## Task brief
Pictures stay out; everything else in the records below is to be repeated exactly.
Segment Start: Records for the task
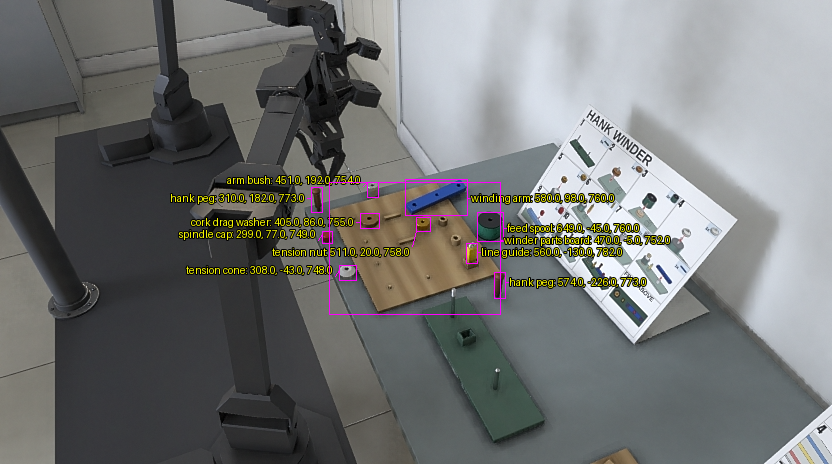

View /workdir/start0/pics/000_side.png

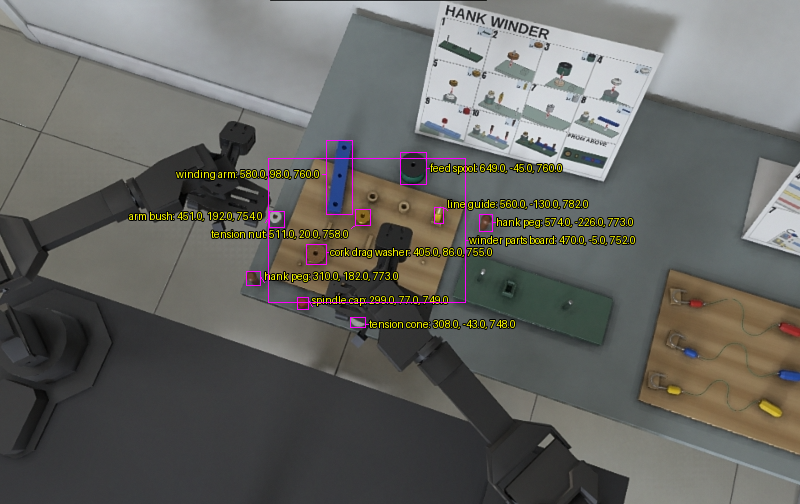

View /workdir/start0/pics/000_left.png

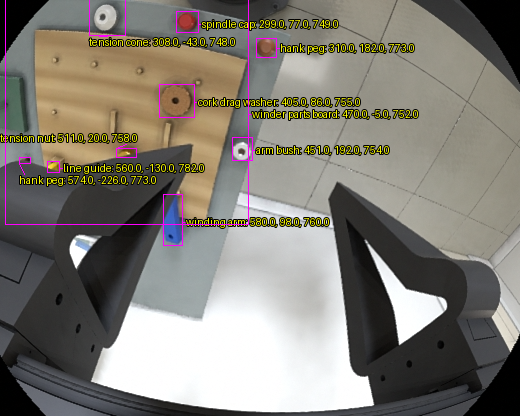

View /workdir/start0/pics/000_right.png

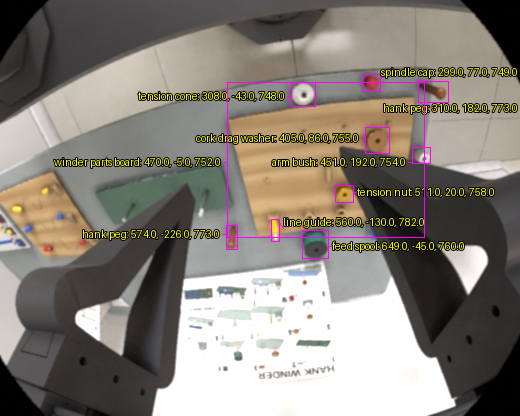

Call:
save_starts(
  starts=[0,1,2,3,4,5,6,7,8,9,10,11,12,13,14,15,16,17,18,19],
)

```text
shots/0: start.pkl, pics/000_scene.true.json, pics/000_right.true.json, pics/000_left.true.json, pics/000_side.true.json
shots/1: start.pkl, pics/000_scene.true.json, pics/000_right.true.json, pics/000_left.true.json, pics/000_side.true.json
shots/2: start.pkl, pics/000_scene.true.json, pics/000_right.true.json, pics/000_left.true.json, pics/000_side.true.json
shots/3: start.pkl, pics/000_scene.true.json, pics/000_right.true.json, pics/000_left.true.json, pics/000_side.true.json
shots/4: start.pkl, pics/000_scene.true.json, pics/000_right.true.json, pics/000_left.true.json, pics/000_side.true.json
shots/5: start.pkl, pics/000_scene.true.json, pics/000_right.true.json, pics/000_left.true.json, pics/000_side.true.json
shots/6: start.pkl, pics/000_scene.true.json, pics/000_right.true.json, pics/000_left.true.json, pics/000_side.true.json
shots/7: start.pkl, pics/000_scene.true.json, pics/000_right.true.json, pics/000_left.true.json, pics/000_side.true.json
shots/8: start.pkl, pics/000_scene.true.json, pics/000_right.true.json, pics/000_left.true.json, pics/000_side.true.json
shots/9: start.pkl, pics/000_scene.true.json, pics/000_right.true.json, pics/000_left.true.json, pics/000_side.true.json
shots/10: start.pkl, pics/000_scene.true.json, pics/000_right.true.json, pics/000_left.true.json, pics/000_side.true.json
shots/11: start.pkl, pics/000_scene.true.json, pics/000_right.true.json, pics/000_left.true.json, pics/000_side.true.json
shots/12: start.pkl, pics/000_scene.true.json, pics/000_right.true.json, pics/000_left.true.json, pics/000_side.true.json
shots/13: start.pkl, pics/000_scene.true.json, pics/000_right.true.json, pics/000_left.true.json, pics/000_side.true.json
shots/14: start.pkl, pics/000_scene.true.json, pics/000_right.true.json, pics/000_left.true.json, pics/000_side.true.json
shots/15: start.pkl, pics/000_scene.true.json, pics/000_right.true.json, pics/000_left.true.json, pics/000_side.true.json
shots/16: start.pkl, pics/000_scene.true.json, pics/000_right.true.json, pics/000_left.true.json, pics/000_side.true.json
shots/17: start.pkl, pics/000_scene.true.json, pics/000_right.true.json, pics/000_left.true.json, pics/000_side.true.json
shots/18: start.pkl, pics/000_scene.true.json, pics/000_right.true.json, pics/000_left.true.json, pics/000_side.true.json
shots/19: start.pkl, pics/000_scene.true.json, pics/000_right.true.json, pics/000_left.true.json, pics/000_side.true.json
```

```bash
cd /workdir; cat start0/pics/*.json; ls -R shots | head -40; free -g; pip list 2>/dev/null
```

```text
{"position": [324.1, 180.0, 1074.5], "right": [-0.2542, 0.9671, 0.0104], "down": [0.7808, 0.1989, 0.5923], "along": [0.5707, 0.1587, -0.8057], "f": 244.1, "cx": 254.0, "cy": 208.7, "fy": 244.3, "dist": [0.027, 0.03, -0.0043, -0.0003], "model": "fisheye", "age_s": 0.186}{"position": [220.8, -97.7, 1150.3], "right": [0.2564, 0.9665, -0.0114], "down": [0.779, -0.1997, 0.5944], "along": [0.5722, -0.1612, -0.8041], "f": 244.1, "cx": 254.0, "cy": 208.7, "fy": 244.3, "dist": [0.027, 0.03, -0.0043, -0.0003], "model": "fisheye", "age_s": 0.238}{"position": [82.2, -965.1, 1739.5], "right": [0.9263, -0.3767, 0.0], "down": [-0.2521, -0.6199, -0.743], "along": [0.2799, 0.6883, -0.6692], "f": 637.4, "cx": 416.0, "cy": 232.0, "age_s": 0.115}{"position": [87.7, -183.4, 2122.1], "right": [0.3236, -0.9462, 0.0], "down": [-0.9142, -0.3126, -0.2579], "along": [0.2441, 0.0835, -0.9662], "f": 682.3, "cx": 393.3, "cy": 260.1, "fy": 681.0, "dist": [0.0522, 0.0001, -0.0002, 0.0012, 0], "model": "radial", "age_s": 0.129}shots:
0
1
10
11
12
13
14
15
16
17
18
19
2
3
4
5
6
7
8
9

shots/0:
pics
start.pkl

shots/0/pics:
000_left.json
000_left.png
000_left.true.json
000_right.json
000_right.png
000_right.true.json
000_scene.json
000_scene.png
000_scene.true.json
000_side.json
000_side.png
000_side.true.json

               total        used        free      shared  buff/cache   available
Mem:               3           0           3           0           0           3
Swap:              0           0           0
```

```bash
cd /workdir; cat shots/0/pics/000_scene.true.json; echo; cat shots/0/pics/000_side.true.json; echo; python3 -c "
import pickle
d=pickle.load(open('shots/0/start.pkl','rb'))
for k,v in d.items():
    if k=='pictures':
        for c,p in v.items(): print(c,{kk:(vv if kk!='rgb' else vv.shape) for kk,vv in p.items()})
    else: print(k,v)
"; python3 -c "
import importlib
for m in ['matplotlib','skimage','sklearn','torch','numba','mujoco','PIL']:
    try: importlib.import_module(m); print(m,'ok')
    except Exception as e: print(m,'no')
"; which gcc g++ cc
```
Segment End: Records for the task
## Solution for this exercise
View /workdir/start0/pics/000_side.png


View /workdir/start0/pics/000_left.png


View /workdir/start0/pics/000_right.png


Call:
save_starts(
  starts=[0,1,2,3,4,5,6,7,8,9,10,11,12,13,14,15,16,17,18,19],
)

```text
shots/0: start.pkl, pics/000_scene.true.json, pics/000_right.true.json, pics/000_left.true.json, pics/000_side.true.json
shots/1: start.pkl, pics/000_scene.true.json, pics/000_right.true.json, pics/000_left.true.json, pics/000_side.true.json
shots/2: start.pkl, pics/000_scene.true.json, pics/000_right.true.json, pics/000_left.true.json, pics/000_side.true.json
shots/3: start.pkl, pics/000_scene.true.json, pics/000_right.true.json, pics/000_left.true.json, pics/000_side.true.json
shots/4: start.pkl, pics/000_scene.true.json, pics/000_right.true.json, pics/000_left.true.json, pics/000_side.true.json
shots/5: start.pkl, pics/000_scene.true.json, pics/000_right.true.json, pics/000_left.true.json, pics/000_side.true.json
shots/6: start.pkl, pics/000_scene.true.json, pics/000_right.true.json, pics/000_left.true.json, pics/000_side.true.json
shots/7: start.pkl, pics/000_scene.true.json, pics/000_right.true.json, pics/000_left.true.json, pics/000_side.true.json
shots/8: start.pkl, pics/000_scene.true.json, pics/000_right.true.json, pics/000_left.true.json, pics/000_side.true.json
shots/9: start.pkl, pics/000_scene.true.json, pics/000_right.true.json, pics/000_left.true.json, pics/000_side.true.json
shots/10: start.pkl, pics/000_scene.true.json, pics/000_right.true.json, pics/000_left.true.json, pics/000_side.true.json
shots/11: start.pkl, pics/000_scene.true.json, pics/000_right.true.json, pics/000_left.true.json, pics/000_side.true.json
shots/12: start.pkl, pics/000_scene.true.json, pics/000_right.true.json, pics/000_left.true.json, pics/000_side.true.json
shots/13: start.pkl, pics/000_scene.true.json, pics/000_right.true.json, pics/000_left.true.json, pics/000_side.true.json
shots/14: start.pkl, pics/000_scene.true.json, pics/000_right.true.json, pics/000_left.true.json, pics/000_side.true.json
shots/15: start.pkl, pics/000_scene.true.json, pics/000_right.true.json, pics/000_left.true.json, pics/000_side.true.json
shots/16: start.pkl, pics/000_scene.true.json, pics/000_right.true.json, pics/000_left.true.json, pics/000_side.true.json
shots/17: start.pkl, pics/000_scene.true.json, pics/000_right.true.json, pics/000_left.true.json, pics/000_side.true.json
shots/18: start.pkl, pics/000_scene.true.json, pics/000_right.true.json, pics/000_left.true.json, pics/000_side.true.json
shots/19: start.pkl, pics/000_scene.true.json, pics/000_right.true.json, pics/000_left.true.json, pics/000_side.true.json
```

```bash
cd /workdir; cat start0/pics/*.json; ls -R shots | head -40; free -g; pip list 2>/dev/null
```

```text
{"position": [324.1, 180.0, 1074.5], "right": [-0.2542, 0.9671, 0.0104], "down": [0.7808, 0.1989, 0.5923], "along": [0.5707, 0.1587, -0.8057], "f": 244.1, "cx": 254.0, "cy": 208.7, "fy": 244.3, "dist": [0.027, 0.03, -0.0043, -0.0003], "model": "fisheye", "age_s": 0.186}{"position": [220.8, -97.7, 1150.3], "right": [0.2564, 0.9665, -0.0114], "down": [0.779, -0.1997, 0.5944], "along": [0.5722, -0.1612, -0.8041], "f": 244.1, "cx": 254.0, "cy": 208.7, "fy": 244.3, "dist": [0.027, 0.03, -0.0043, -0.0003], "model": "fisheye", "age_s": 0.238}{"position": [82.2, -965.1, 1739.5], "right": [0.9263, -0.3767, 0.0], "down": [-0.2521, -0.6199, -0.743], "along": [0.2799, 0.6883, -0.6692], "f": 637.4, "cx": 416.0, "cy": 232.0, "age_s": 0.115}{"position": [87.7, -183.4, 2122.1], "right": [0.3236, -0.9462, 0.0], "down": [-0.9142, -0.3126, -0.2579], "along": [0.2441, 0.0835, -0.9662], "f": 682.3, "cx": 393.3, "cy": 260.1, "fy": 681.0, "dist": [0.0522, 0.0001, -0.0002, 0.0012, 0], "model": "radial", "age_s": 0.129}shots:
0
1
10
11
12
13
14
15
16
17
18
19
2
3
4
5
6
7
8
9

shots/0:
pics
start.pkl

shots/0/pics:
000_left.json
000_left.png
000_left.true.json
000_right.json
000_right.png
000_right.true.json
000_scene.json
000_scene.png
000_scene.true.json
000_side.json
000_side.png
000_side.true.json

               total        used        free      shared  buff/cache   available
Mem:               3           0           3           0           0           3
Swap:              0           0           0
```

```bash
cd /workdir; cat shots/0/pics/000_scene.true.json; echo; cat shots/0/pics/000_side.true.json; echo; python3 -c "
import pickle
d=pickle.load(open('shots/0/start.pkl','rb'))
for k,v in d.items():
    if k=='pictures':
        for c,p in v.items(): print(c,{kk:(vv if kk!='rgb' else vv.shape) for kk,vv in p.items()})
    else: print(k,v)
"; python3 -c "
import importlib
for m in ['matplotlib','skimage','sklearn','torch','numba','mujoco','PIL']:
    try: importlib.import_module(m); print(m,'ok')
    except Exception as e: print(m,'no')
"; which gcc g++ cc
```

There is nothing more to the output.